22 MAY 18
By Lisa Buttar, HISTORY AND POLITICS TEACHER


My colleagues are often a bit nervous about teaching Votes for Women, or simply ‘The Suffragettes’ as it is so often referred to in schools. The anticipation of kickback from uninspired teenagers, or worse, provoked teenagers, can be terrifying. ‘What if they say something?’ Really, it’s the ‘what if’ they object to being taught about ‘women’s issues’ that incites nerves. We all relish teaching, and facilitating discussions and discourse, about the atrocities perpetrated by the Nazis; the terrible treatment of black Africans during the Trans-Atlantic Slave Trade; the effects of Empire on native populations; the Civil Rights movement in America – because we know that it is a rare occurrence that pupils will say anything contentious when it comes to ‘race’ or ‘ethnicity’. And if they do, we have the weight of safeguarding and wellbeing polices about anti-radicalisation and instilling and upholding Fundamental British Values in our school communities behind us, not to mention the rewritten, revised and moralised histories. Moreover, pupils know that racism and intolerance towards minorities is wrong. Teachers are clear and confident in challenging it.  We seem to be less clear about how we tackle sexism in classrooms.

Why does teaching Votes for Women matter? This year, a centenary year of some women over 30 being enfranchised for the first time, it seems vitally important. But why? I teach A-Level Politics to 16 and 17-year-olds.  They learn the facts, statistics and analysis to enable them to write an essay about why young people are the least likely group to vote. They are often dismissed as ‘disenfranchised’. They don’t seem to think their votes matter. So why on earth should 13-year olds care about why women got the vote 100 years ago? This is the first challenge – how to explain the importance of suffrage in a world where politics seems so grown up and responsibilities so far off? But, kids, unwittingly maybe, are discussing political matters. They have opinions on what should happen to immigrants, they have views on the death penalty, the gender pay gap, Trump, nuclear weapons and they are discussing, sharing and developing opinions. So, informing them about why the vote matters is vital, and they can handle it. Classrooms, and teachers, can provide and facilitate genuine discussion points and information free from the pernicious algorithms of the echo-chamber that is the internet. Online platforms are the place where kids will seek to find answers and likeminded views, and yet are seldom offered any challenge to their burgeoning opinions on everything from feminism to ‘meninism’ and all manner of gender issues.

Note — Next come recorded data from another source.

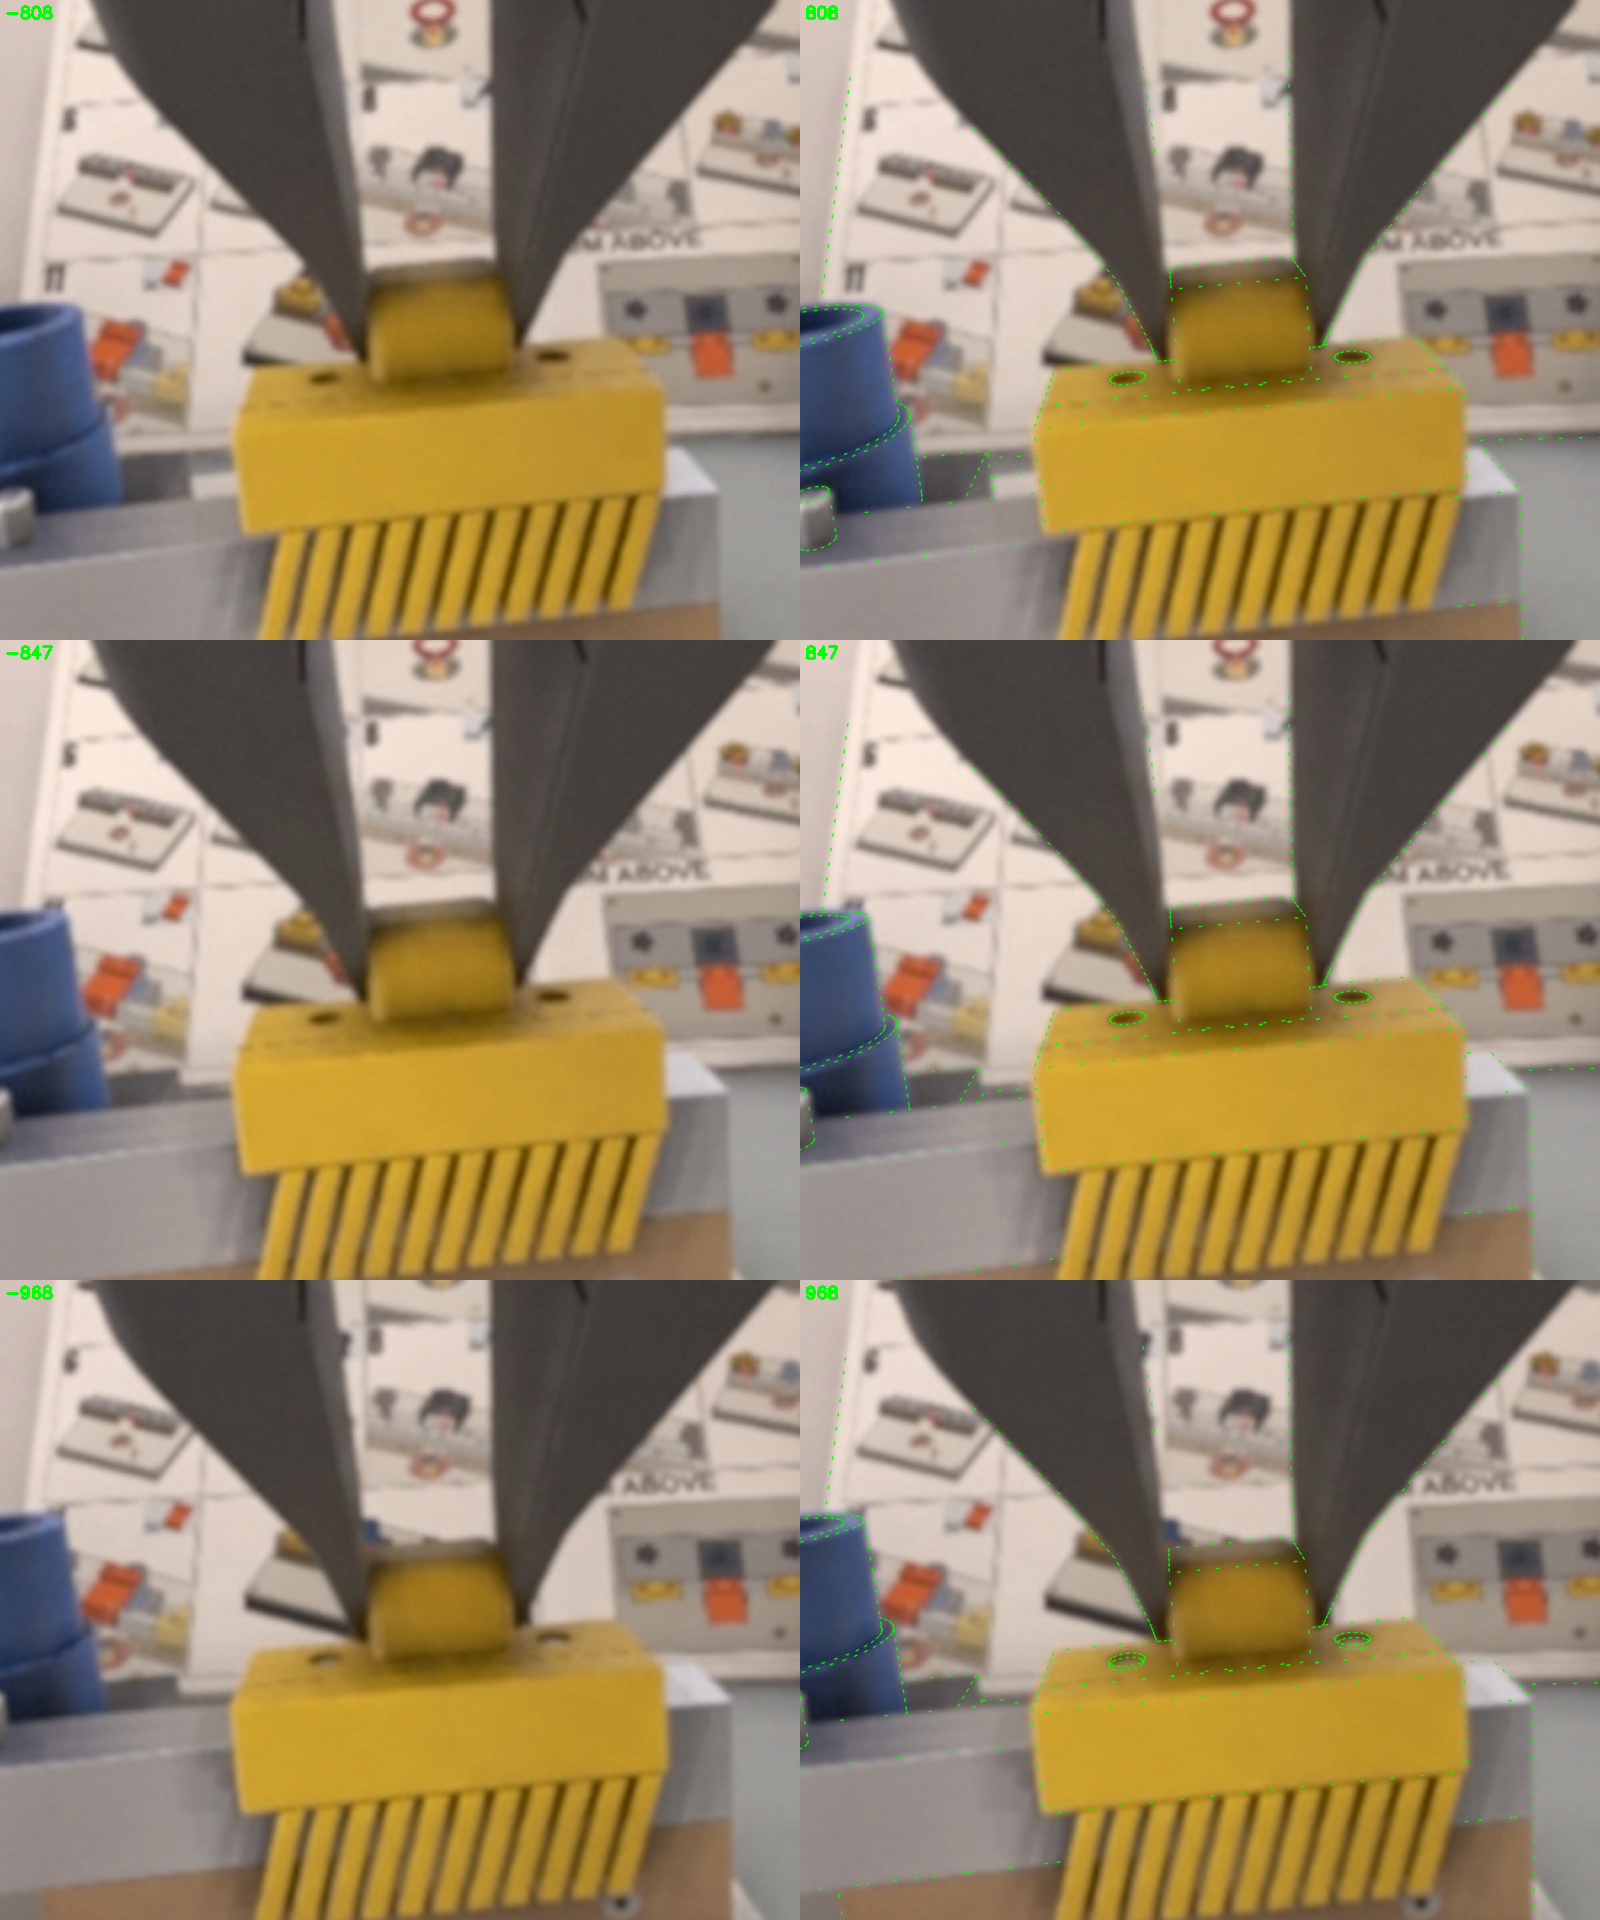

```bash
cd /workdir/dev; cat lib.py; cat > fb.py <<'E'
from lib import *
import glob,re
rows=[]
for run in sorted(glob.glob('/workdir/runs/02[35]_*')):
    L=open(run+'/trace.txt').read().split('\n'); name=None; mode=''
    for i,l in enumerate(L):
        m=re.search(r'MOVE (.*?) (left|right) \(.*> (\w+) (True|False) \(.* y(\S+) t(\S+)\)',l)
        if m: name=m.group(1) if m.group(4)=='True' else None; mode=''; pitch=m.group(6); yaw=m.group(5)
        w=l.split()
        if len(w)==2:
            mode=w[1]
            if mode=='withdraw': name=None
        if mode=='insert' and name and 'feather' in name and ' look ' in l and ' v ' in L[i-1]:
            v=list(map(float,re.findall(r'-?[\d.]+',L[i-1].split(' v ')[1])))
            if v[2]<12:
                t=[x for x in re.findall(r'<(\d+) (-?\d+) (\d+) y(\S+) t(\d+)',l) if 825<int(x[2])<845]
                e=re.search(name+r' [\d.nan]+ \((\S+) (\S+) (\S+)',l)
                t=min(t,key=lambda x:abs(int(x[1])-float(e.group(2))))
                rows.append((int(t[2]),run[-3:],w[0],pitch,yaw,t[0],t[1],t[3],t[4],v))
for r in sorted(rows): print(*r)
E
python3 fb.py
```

I always start my series of lessons on Votes for Women with what equality ‘is’. It’s not a set of scales with a tipping point. By looking at it as such, piling ‘rights’ on one side means the other necessarily has to move to adjust. This is not the case when it comes to women’s rights. By giving women rights, such as the vote, there is no shift in men’s rights – other than the loss of privilege. To highlight what privilege means I ask my pupils to imagine I have two big cookies in my hands. The really gooey, good ones; maybe they are still hot out of the oven. I say to one pupil that they can have a whole cookie and I pretend to split the other in two and give a second pupil only half. I ask the second pupil how they feel: ‘it’s not fair’, they say. I then tell them that maybe some days later, maybe even a week, I give pupil two the rest of their cookie. Immediately I am met with sighs and a ‘that’s not fair!’ from pupil one. The loss of privilege feels like injustice. All that has happened is that both pupils have received one whole gooey equality cookie. They like this analogy. It helps to negate any opinions that, in order for women to have more rights, men must suffer some loss to theirs.

So why would a woman in the 1800s want the vote? I ask the pupils how someone who has no rights over their bodies, custody of their children, pay and conditions at work, property, ability to divorce or graduate from university and practice in the chosen profession changes their circumstances. They answer: ‘the law needs to be changed’. Where do you change laws? ‘In Parliament’. If Parliament can shape, make and change laws, but women don’t have a voice in Parliament, is anything likely to change? Now, they are thinking.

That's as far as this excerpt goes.